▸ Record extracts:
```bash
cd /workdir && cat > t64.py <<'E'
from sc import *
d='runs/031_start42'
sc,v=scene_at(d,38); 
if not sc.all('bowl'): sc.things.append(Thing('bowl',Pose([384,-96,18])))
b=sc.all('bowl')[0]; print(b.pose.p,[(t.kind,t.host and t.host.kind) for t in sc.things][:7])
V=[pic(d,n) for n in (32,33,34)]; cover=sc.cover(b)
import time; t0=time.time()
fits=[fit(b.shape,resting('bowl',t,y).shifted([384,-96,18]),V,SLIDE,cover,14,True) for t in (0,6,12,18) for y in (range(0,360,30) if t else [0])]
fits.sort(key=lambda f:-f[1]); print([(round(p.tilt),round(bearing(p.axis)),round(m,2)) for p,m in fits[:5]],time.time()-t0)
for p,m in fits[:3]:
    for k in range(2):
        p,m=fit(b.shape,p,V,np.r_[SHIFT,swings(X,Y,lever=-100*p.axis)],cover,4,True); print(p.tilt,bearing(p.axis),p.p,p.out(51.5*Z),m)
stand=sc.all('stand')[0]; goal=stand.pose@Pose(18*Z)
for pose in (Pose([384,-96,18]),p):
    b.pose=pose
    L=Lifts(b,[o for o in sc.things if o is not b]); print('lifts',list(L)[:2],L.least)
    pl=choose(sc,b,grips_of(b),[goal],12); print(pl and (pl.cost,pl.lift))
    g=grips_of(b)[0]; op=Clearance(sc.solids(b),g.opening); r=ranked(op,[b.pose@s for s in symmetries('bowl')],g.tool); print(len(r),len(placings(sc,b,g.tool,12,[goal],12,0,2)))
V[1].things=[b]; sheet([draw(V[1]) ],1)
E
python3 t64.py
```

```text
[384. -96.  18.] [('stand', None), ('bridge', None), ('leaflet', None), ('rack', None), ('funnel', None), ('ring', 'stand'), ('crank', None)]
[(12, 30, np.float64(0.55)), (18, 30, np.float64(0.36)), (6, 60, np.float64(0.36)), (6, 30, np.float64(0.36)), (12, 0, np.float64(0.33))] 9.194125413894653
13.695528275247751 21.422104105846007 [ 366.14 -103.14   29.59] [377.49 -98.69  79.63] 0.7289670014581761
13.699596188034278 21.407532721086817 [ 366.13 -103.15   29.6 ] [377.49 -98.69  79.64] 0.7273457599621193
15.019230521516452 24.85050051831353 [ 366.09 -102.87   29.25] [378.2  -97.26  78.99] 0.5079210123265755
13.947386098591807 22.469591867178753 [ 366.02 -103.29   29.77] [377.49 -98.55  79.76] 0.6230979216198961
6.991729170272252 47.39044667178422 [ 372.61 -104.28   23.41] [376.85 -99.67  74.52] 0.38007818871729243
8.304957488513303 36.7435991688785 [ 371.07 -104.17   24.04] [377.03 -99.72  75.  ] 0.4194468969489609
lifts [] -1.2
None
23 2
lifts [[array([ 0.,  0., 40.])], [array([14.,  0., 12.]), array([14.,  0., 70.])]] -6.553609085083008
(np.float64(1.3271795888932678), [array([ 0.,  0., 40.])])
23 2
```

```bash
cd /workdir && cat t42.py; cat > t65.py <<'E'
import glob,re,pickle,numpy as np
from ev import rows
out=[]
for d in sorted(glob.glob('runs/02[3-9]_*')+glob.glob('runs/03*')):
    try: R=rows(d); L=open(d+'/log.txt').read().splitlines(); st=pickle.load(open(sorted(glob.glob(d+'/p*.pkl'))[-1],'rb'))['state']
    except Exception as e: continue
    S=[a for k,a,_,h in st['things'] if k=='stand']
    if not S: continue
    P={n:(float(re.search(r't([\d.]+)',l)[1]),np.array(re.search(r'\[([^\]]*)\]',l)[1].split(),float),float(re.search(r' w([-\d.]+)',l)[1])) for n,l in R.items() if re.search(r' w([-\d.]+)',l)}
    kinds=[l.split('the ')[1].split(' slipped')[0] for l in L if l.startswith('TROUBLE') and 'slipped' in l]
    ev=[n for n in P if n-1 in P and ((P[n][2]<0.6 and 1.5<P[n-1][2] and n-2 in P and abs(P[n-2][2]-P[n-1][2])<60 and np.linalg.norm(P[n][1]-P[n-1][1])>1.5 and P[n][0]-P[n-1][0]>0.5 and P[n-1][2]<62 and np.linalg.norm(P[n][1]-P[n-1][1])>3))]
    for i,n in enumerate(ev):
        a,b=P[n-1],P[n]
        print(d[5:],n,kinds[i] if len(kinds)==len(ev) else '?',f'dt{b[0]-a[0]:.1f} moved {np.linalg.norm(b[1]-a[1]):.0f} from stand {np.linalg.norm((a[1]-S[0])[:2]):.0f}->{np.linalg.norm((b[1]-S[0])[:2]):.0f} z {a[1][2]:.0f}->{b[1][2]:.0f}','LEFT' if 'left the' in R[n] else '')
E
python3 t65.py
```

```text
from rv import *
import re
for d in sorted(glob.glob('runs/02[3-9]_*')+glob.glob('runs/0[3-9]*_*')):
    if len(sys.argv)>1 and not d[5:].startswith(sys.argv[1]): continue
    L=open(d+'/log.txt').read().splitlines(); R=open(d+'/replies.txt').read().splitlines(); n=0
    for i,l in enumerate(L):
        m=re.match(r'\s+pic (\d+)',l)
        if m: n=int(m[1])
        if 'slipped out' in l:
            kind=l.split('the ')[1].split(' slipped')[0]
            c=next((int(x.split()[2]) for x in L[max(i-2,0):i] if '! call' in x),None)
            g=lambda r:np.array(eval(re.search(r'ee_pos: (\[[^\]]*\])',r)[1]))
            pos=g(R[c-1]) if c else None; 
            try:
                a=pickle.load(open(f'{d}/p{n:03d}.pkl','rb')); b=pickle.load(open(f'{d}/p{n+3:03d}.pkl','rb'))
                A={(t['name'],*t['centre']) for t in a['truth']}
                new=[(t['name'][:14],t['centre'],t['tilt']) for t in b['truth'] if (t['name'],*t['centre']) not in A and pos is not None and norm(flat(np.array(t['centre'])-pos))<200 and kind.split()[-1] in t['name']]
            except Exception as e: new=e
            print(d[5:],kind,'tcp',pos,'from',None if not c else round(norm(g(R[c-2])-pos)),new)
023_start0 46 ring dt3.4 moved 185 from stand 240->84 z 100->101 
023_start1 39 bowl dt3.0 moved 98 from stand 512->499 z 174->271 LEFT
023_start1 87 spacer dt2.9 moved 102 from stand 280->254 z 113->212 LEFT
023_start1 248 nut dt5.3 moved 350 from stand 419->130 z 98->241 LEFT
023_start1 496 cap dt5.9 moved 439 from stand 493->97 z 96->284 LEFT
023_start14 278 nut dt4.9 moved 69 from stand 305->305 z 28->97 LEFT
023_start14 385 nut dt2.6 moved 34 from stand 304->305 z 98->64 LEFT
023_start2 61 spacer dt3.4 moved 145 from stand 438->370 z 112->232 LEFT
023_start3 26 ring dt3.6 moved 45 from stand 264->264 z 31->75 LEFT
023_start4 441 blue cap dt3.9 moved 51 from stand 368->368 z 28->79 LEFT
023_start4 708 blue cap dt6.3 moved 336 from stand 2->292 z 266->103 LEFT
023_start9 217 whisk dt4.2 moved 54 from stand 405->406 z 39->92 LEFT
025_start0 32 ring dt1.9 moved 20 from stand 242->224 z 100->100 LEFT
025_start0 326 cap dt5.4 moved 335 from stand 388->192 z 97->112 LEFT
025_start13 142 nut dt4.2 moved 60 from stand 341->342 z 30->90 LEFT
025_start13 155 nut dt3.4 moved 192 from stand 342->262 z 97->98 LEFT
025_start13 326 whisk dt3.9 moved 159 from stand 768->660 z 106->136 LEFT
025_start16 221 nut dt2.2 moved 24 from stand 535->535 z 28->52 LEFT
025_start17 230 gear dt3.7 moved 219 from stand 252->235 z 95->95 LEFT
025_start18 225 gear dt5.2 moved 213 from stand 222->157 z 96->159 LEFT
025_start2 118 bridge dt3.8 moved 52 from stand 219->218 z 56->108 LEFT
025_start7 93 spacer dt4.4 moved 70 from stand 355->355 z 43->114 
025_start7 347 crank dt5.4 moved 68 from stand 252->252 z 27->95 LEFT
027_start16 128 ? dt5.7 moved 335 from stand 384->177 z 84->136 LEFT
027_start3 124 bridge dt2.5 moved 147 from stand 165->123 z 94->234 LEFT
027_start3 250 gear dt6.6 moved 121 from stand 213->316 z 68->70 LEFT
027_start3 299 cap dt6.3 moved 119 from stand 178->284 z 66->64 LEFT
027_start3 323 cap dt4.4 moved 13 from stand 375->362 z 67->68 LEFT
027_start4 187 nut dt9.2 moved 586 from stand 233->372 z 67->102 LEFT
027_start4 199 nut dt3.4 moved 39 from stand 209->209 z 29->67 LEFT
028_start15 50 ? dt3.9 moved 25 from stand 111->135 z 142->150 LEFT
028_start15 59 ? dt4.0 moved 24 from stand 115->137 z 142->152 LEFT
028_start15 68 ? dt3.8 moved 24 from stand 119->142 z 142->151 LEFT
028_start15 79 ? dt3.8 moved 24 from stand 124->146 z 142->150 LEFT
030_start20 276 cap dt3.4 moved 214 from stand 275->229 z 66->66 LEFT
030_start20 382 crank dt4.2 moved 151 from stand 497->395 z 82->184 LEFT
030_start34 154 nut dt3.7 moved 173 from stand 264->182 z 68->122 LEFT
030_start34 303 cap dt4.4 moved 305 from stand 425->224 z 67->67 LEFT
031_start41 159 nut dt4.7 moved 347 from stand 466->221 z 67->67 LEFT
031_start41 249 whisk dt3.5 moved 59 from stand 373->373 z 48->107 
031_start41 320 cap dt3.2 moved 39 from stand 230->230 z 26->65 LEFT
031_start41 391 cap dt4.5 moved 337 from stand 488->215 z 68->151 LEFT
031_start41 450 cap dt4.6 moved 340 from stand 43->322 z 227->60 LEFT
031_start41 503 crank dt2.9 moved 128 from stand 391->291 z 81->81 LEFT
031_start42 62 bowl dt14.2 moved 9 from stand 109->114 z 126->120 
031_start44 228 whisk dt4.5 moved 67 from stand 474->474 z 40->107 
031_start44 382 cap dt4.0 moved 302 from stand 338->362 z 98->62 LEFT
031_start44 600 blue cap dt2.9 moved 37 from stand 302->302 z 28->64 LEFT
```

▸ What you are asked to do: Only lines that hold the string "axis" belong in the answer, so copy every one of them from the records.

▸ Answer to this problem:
fits.sort(key=lambda f:-f[1]); print([(round(p.tilt),round(bearing(p.axis)),round(m,2)) for p,m in fits[:5]],time.time()-t0)
        p,m=fit(b.shape,p,V,np.r_[SHIFT,swings(X,Y,lever=-100*p.axis)],cover,4,True); print(p.tilt,bearing(p.axis),p.p,p.out(51.5*Z),m)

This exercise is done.